Why it matters: the aquatic center and community center have multiple deferred-maintenance items and accessibility issues, staff said. Garvin noted the Aquatic Center shows roughly $2 million in deferred maintenance and the Community Center about $3.5 million, adding that replacement could yield programming and operations efficiencies but requires clear cost and operating data for voters.

Council members reflected a range of views. Several members urged rapid, narrowly focused action — one proposal would remove the senior center and library from the package and put only the pool and recreation center on a May 26 ballot while staff secures the Miller property. Others warned that a May timeline leaves little time for necessary appraisals, site plans and an operating-cost model, and recommended pushing to November so the city can present a clearer scope and campaign.
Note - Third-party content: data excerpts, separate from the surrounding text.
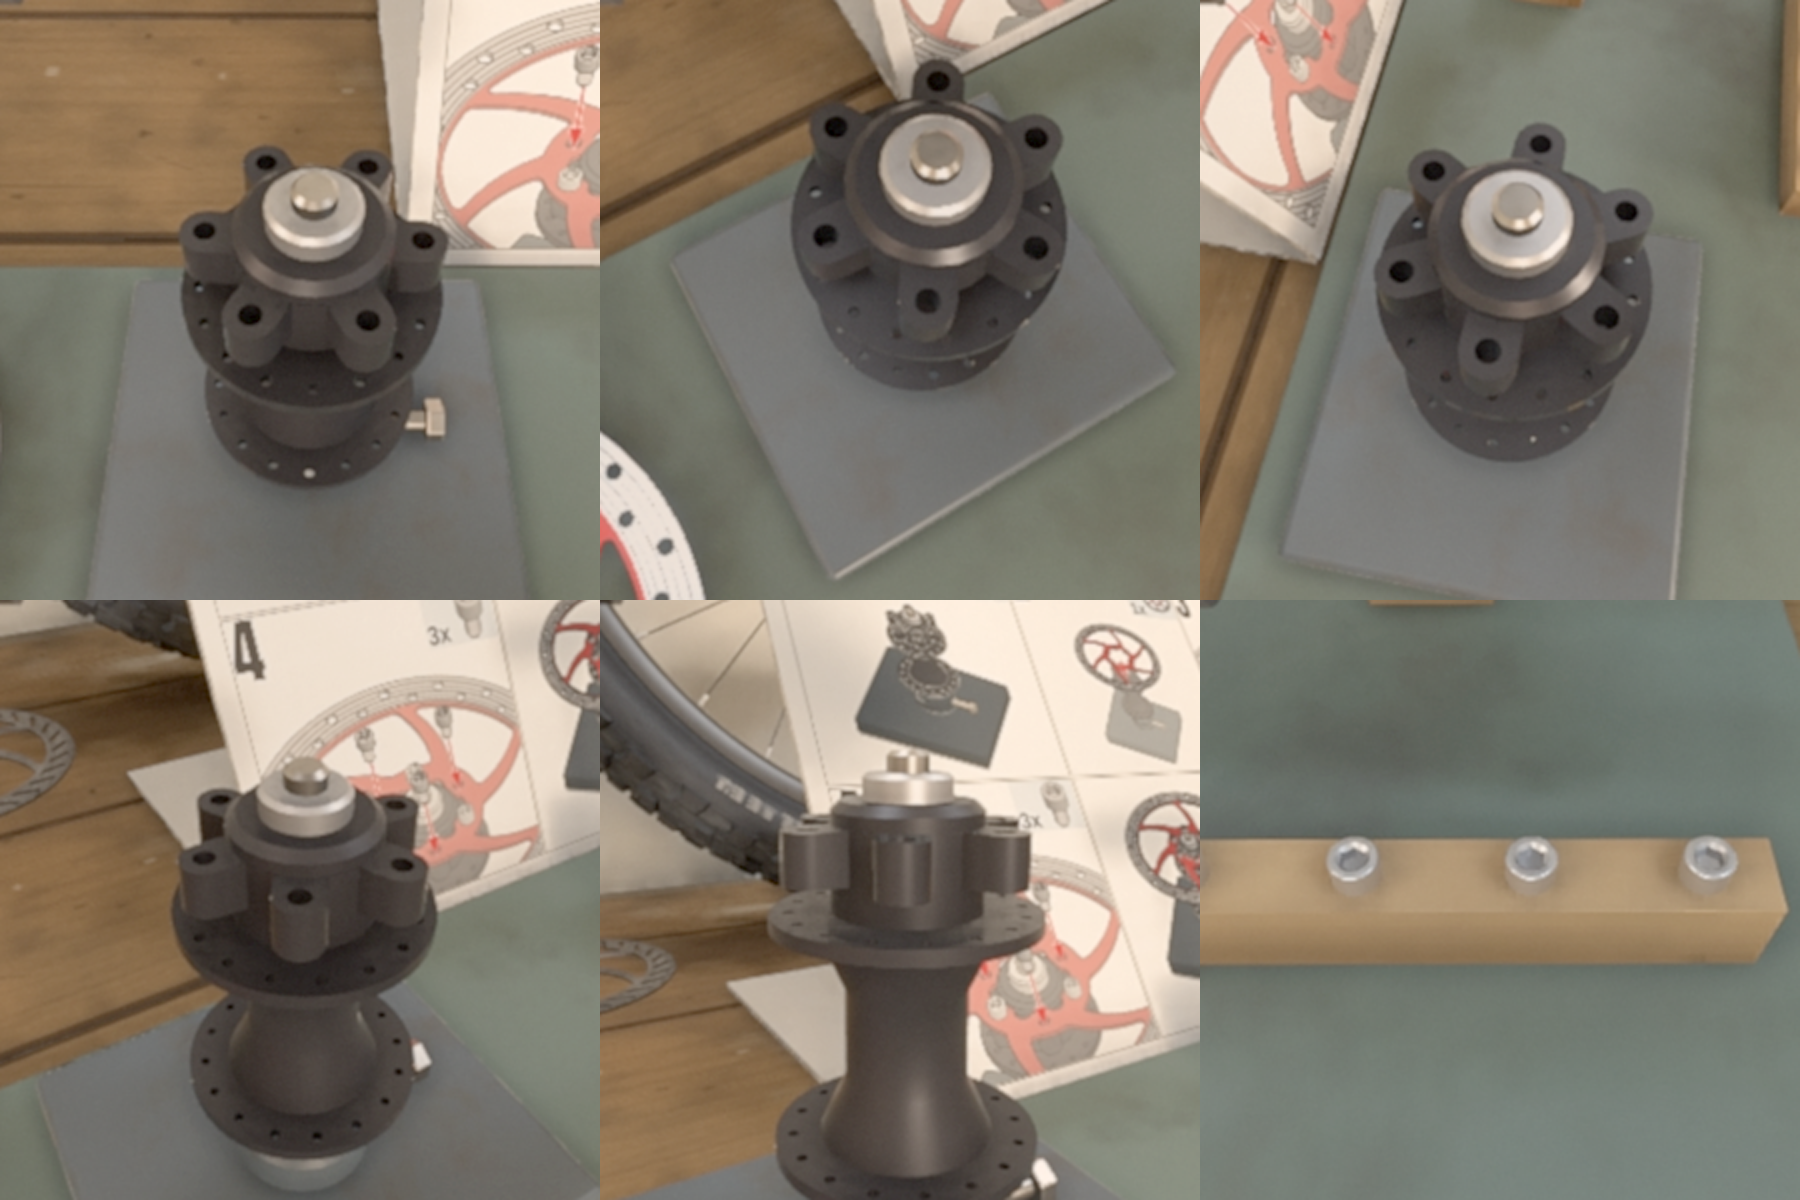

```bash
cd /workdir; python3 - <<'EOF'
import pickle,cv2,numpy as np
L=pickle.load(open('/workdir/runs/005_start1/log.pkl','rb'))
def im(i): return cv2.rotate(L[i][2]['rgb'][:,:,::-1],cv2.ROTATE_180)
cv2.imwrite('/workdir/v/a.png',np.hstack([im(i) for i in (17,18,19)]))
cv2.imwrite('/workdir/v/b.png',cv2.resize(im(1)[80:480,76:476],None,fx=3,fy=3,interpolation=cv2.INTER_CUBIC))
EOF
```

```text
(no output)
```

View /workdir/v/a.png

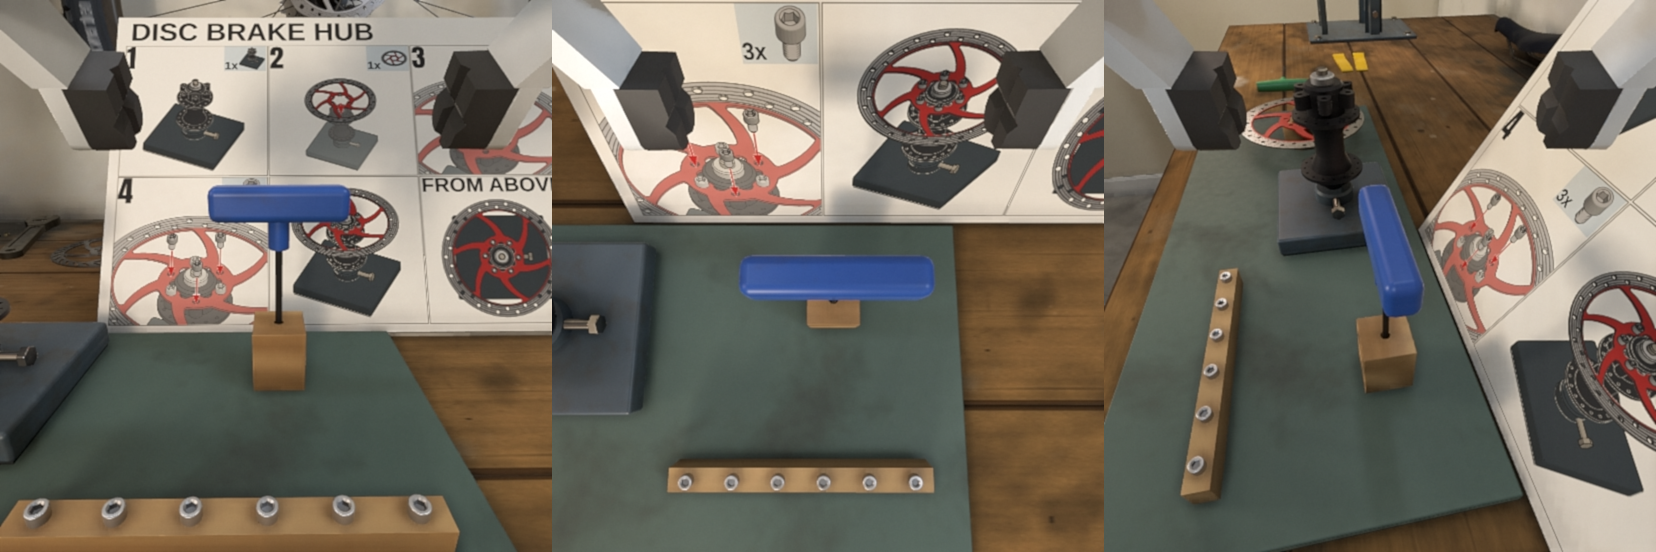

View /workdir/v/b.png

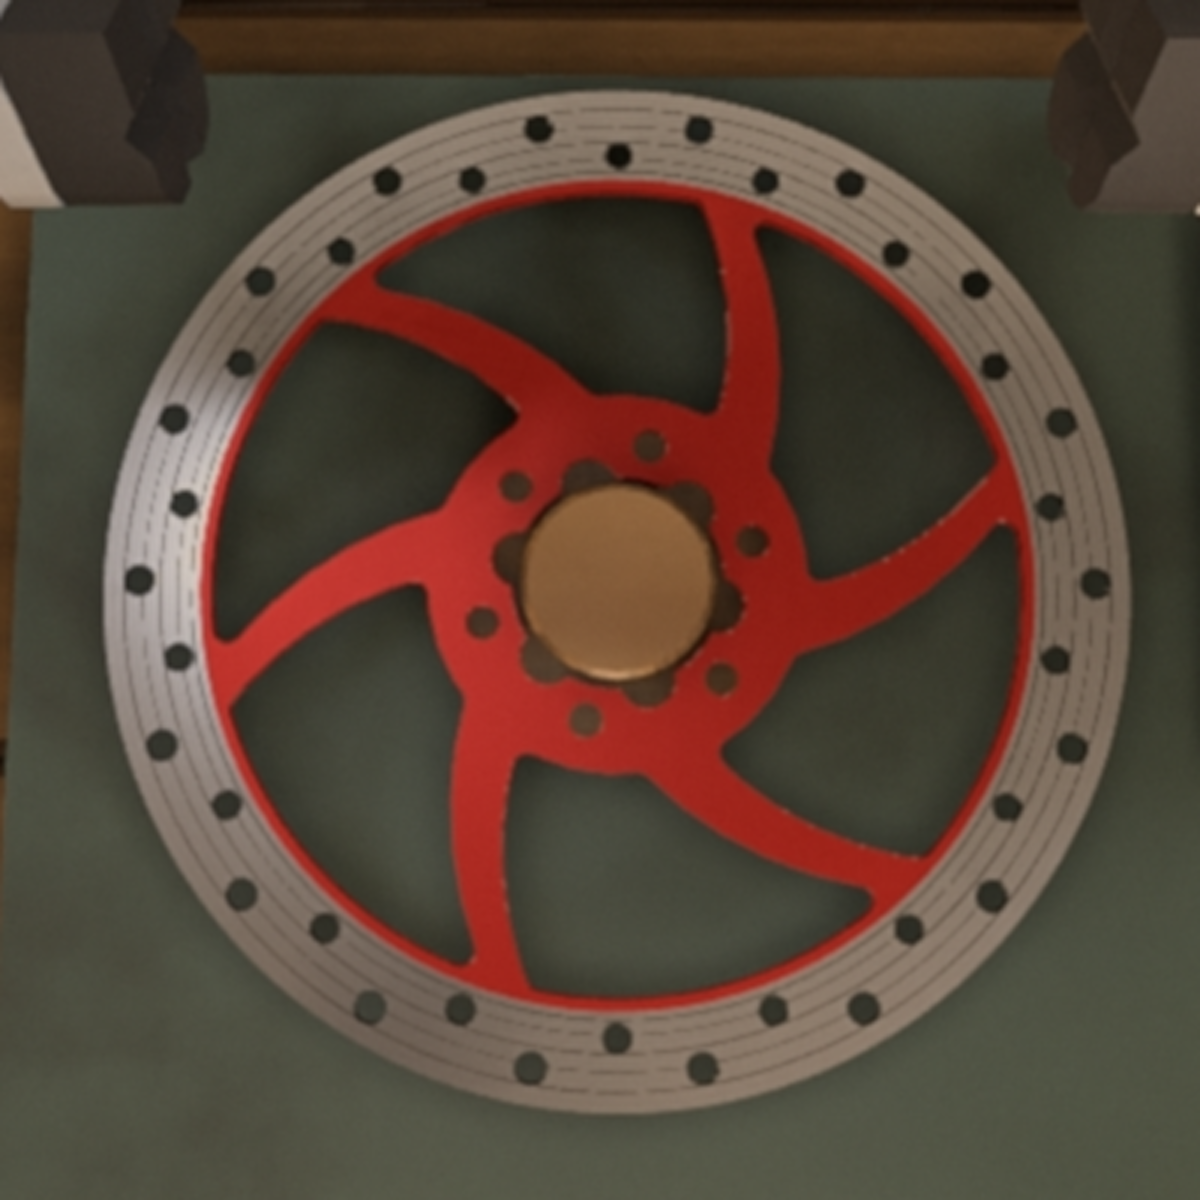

Councilor Zach Geary outlined a middle path: secure pro bono help from design and operations consultants already engaged with the project (OPSIS for site concepts and Ballard King for an operations model) to produce a conceptual site plan and updated operating estimates. Garvin said staff will pursue appraisals, an updated operating budget and fee schedule, and bring those findings back for a decision; if they align quickly enough the city could still consider a May ballot, but otherwise staff would gear toward November.

Money and timing: Garvin told the council the city has roughly $101,000 budgeted for election costs in the current fiscal year, with a recent invoice leaving about $88,460.28 available for relaunch without reallocating other funds. He also reminded the council that a ballot title must be submitted by February 2027 for a later timeline and by a tighter schedule for a May 2026 vote.

Next steps: staff will develop conceptual site plans for the Miller property, update the operating-cost model and user-fee schedule, commission appraisals of the existing community center and aquatic center as requested, and return with a recommendation on scope and timing. No formal motion to put a measure on the ballot was taken; the council’s direction was to refine the information and report back.

The council closed the work session and resumed the regular meeting; additional public comment and other agenda items followed.